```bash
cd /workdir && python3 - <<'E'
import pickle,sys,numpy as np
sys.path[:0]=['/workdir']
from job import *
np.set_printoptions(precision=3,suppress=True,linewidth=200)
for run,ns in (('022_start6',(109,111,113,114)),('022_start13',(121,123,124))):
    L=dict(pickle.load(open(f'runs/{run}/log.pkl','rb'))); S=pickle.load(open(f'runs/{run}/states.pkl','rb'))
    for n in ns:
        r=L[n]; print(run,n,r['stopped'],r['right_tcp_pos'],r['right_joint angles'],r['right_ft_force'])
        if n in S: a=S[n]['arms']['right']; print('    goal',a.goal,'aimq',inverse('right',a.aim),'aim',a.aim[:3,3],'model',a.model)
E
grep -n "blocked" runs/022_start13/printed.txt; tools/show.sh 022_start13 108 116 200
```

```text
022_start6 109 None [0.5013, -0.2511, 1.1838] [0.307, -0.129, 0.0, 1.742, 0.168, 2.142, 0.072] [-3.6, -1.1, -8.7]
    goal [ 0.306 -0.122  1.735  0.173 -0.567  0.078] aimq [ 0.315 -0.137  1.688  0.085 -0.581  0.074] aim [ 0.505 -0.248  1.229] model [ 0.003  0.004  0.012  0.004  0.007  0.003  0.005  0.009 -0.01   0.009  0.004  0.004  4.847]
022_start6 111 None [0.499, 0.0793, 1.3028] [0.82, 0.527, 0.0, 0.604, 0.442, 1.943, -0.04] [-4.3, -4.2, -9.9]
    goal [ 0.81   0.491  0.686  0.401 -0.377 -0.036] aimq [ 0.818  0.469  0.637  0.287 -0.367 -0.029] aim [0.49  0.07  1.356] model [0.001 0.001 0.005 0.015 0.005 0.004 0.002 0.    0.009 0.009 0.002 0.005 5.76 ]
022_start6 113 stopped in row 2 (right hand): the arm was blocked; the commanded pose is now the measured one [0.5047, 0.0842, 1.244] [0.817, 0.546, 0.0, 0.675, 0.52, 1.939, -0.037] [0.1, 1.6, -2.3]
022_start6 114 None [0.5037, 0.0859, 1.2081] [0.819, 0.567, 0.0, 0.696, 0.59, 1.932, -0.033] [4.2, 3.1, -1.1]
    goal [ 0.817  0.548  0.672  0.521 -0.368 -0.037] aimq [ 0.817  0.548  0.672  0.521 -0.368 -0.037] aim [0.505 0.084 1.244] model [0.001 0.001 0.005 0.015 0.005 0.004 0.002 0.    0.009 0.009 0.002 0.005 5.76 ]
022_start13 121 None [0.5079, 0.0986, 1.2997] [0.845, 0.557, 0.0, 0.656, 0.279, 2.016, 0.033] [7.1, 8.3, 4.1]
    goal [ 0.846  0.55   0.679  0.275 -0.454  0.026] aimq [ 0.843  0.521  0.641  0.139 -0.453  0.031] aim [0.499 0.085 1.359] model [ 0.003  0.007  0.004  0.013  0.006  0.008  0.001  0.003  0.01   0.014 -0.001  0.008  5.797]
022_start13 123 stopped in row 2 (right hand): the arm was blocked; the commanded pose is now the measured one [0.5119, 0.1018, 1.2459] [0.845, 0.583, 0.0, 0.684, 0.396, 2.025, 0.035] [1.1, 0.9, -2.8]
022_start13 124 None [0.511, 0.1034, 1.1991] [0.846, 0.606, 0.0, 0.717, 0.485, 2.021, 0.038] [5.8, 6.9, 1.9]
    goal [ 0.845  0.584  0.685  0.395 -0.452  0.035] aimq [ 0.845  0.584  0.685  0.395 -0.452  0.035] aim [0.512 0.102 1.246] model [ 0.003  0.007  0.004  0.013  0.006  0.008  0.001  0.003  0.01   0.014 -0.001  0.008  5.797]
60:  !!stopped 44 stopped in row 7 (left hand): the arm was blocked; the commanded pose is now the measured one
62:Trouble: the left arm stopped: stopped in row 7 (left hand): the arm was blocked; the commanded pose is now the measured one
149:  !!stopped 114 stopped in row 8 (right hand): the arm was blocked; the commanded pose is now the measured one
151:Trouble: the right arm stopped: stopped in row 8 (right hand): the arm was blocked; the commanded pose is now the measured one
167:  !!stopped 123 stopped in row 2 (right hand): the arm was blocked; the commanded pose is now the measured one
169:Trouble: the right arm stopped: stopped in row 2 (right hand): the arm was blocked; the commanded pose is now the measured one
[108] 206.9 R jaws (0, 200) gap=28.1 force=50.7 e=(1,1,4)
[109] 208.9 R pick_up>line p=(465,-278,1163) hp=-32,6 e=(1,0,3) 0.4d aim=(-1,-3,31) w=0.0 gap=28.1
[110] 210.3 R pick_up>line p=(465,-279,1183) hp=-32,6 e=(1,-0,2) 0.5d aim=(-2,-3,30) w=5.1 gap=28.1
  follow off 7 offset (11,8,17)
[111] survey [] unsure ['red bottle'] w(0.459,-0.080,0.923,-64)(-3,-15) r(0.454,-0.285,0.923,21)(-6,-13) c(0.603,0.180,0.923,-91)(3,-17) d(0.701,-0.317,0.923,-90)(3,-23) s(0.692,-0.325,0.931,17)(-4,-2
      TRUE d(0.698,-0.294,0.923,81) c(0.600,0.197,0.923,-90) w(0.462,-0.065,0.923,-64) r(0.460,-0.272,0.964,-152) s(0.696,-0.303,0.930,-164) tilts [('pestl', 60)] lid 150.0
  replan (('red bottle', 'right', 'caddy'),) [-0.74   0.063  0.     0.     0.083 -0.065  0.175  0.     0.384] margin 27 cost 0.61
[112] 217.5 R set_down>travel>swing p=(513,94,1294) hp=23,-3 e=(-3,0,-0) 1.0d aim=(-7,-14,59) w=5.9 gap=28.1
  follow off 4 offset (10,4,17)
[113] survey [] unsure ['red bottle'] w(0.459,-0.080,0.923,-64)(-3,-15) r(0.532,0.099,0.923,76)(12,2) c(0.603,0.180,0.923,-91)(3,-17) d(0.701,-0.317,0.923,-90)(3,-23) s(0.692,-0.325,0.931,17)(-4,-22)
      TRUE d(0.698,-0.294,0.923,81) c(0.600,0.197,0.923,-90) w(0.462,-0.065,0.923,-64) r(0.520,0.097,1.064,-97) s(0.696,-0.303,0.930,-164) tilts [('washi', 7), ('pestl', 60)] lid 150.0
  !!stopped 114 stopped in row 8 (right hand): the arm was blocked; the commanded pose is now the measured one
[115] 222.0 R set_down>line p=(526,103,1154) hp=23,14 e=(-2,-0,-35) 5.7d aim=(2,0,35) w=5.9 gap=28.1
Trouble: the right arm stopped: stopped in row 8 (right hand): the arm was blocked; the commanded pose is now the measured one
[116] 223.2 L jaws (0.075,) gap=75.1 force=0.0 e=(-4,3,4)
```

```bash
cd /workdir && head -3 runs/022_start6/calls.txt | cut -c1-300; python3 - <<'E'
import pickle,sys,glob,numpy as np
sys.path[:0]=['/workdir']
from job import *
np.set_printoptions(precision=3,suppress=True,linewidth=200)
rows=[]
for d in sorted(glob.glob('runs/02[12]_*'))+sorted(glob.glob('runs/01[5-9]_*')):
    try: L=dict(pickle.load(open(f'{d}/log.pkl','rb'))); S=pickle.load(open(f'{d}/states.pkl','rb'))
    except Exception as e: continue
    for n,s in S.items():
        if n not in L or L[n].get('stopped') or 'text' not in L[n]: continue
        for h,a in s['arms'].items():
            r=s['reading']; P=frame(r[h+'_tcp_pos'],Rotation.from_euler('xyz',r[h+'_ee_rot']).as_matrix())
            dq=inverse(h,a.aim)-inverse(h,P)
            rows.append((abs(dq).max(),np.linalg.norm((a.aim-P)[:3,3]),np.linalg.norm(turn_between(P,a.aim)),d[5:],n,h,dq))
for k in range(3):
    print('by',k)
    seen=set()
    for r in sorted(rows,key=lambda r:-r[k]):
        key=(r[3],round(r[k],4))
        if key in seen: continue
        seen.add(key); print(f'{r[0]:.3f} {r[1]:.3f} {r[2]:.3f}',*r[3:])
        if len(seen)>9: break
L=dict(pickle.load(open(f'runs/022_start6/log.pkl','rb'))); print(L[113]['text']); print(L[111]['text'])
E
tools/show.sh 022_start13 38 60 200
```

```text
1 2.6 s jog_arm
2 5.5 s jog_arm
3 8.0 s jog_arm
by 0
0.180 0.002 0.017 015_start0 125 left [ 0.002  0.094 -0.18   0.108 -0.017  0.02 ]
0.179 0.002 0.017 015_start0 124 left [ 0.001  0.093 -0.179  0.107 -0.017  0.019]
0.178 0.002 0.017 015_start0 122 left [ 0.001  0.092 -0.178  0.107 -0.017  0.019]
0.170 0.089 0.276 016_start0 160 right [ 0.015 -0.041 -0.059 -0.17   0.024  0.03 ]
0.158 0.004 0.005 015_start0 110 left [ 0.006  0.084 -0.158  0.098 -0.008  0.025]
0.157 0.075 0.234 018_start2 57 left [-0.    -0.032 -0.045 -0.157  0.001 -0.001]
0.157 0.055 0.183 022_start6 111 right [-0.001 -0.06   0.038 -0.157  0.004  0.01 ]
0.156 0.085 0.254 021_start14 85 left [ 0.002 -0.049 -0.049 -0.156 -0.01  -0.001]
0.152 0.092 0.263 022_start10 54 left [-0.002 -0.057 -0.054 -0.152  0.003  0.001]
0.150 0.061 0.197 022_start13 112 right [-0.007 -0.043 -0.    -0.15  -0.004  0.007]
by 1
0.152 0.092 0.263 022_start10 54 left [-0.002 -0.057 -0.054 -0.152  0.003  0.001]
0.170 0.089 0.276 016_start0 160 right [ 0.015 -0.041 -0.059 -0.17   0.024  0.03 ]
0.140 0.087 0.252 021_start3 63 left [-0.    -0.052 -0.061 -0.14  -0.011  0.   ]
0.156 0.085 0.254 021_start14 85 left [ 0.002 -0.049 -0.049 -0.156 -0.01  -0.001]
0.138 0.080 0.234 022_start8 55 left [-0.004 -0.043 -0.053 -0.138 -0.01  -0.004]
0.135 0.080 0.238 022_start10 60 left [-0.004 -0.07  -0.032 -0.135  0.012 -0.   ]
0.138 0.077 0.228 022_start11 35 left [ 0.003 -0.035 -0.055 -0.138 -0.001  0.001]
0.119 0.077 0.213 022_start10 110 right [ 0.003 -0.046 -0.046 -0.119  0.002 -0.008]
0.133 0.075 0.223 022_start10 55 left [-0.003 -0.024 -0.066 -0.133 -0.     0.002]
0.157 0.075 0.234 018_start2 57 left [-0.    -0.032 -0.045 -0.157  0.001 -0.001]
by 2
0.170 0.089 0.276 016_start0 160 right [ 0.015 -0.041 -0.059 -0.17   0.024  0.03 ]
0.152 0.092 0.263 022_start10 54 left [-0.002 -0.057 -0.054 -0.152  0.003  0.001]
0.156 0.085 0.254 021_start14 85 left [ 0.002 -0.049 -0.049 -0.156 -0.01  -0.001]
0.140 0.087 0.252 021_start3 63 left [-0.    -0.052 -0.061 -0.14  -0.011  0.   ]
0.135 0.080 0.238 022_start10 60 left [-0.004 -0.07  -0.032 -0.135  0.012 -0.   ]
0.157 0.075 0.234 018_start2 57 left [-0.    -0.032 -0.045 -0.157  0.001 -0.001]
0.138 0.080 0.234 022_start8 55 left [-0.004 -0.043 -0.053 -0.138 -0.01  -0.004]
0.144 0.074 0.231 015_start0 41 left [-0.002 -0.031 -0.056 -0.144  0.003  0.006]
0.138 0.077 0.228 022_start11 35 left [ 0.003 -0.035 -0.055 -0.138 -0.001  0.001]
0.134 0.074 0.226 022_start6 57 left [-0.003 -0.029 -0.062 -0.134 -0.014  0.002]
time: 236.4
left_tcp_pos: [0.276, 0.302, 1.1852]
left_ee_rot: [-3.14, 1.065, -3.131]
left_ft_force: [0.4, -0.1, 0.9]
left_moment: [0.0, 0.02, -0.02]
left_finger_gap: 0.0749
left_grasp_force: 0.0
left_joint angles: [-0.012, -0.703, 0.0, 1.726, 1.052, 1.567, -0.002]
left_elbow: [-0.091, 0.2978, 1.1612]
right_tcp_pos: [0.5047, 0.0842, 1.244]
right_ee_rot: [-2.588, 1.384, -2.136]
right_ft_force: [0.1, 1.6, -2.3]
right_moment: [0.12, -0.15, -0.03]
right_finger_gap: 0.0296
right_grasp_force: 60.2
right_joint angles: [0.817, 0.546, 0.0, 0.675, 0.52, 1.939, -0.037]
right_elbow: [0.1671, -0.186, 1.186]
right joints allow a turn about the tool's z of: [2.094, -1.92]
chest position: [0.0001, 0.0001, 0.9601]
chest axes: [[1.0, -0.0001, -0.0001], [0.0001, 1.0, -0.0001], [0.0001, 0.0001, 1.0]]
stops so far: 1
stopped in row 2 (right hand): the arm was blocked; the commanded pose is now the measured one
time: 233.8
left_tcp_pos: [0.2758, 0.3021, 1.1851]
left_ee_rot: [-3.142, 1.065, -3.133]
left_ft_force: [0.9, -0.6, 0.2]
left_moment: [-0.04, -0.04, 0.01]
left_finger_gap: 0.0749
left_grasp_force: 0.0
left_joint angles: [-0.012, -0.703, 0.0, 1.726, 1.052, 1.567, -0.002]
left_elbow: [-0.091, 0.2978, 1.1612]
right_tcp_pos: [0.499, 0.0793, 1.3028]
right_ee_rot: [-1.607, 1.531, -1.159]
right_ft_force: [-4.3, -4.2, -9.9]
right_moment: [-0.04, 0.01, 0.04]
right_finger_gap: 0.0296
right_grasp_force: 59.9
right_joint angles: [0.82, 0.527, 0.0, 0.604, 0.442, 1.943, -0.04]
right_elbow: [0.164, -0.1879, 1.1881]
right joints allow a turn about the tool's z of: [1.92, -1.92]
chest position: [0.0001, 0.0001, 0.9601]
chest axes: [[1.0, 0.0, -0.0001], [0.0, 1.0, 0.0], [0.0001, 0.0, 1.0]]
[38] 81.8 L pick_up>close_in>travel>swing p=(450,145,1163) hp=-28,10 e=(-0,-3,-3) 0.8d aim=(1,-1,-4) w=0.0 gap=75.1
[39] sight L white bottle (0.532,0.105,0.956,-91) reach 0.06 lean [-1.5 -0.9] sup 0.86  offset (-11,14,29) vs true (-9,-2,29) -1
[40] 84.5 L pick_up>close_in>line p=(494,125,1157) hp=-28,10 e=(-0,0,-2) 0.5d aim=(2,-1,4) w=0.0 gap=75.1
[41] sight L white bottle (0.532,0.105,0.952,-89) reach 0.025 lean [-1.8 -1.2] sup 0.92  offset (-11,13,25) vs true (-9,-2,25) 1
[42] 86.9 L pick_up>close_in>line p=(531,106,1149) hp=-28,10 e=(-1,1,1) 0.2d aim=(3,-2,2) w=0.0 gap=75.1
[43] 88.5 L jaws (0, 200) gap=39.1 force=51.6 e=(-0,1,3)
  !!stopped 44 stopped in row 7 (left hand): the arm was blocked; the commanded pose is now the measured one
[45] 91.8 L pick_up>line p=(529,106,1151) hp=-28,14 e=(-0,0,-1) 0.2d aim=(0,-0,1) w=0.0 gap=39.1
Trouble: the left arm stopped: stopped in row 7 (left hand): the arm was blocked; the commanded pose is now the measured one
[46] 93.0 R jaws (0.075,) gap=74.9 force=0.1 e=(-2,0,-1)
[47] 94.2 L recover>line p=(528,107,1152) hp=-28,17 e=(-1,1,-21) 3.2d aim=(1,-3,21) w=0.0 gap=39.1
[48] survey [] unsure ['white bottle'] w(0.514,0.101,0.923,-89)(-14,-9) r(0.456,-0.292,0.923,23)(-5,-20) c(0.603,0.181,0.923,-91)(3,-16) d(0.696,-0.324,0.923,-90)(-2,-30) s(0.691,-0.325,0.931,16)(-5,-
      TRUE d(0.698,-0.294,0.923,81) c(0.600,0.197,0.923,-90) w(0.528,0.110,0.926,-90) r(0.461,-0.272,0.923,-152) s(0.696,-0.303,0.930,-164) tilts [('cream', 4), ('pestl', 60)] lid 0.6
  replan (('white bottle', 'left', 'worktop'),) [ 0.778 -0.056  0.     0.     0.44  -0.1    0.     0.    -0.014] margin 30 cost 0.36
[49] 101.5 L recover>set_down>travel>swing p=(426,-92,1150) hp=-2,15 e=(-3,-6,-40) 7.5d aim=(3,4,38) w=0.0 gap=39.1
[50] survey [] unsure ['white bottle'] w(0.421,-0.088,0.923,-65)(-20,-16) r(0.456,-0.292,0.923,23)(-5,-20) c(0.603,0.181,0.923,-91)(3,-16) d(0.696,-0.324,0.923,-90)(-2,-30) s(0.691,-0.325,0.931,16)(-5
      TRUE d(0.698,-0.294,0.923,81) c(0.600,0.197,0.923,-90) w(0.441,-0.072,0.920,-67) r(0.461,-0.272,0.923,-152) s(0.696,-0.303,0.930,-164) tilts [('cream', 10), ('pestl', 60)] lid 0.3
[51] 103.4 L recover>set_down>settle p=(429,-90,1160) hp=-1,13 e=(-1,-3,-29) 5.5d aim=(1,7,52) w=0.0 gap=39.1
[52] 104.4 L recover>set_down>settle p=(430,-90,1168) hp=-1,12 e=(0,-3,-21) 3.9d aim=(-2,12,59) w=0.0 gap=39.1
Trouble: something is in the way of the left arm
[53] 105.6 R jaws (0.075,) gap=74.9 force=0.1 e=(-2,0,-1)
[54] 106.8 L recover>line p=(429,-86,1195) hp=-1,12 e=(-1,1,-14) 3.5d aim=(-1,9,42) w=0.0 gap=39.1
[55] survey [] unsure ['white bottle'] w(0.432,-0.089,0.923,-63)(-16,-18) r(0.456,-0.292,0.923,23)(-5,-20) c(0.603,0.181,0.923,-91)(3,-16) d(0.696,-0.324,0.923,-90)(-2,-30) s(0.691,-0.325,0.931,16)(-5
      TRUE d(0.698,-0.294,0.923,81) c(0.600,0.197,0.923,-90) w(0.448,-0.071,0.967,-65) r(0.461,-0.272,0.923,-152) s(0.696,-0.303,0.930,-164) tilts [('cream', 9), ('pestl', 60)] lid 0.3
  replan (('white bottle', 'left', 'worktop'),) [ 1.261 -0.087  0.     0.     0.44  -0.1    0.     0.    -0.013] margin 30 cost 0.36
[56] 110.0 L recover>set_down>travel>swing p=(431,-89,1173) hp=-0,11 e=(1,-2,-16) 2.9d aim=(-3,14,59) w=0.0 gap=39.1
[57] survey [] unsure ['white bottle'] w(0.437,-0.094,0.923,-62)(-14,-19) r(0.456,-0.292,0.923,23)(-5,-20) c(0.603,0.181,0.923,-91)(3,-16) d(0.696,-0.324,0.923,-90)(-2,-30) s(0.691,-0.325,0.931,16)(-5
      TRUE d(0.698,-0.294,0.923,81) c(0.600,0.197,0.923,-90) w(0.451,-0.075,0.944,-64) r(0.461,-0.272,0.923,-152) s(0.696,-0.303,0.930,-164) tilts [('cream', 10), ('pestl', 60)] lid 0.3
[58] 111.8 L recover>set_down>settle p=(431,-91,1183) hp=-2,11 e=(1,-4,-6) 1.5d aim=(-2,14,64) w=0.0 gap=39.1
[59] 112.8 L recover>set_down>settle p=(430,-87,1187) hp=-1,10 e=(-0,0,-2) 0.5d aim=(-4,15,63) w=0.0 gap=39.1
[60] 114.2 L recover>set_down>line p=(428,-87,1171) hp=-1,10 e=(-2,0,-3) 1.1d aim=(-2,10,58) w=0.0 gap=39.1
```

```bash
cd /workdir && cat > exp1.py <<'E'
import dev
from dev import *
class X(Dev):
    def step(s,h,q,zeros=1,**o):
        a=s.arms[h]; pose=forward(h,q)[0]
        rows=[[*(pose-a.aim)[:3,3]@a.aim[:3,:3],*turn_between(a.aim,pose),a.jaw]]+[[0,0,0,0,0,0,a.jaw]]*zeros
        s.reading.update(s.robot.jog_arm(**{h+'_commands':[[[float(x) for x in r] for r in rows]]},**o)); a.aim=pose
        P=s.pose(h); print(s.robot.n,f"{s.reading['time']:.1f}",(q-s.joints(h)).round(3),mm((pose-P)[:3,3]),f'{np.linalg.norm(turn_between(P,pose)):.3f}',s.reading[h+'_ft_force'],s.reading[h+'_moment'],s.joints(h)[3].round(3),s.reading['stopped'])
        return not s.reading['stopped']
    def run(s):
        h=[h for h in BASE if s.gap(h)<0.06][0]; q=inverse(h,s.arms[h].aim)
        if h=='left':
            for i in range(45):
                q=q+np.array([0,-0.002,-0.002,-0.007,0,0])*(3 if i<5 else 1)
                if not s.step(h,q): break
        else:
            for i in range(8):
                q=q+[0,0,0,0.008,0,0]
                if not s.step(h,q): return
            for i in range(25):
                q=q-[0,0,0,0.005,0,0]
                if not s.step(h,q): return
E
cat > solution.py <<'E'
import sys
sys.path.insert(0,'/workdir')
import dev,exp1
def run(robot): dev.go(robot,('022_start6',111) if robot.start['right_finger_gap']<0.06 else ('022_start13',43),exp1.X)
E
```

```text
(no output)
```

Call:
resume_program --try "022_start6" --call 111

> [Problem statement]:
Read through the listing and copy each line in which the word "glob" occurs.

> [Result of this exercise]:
import pickle,sys,glob,numpy as np
for d in sorted(glob.glob('runs/02[12]_*'))+sorted(glob.glob('runs/01[5-9]_*')):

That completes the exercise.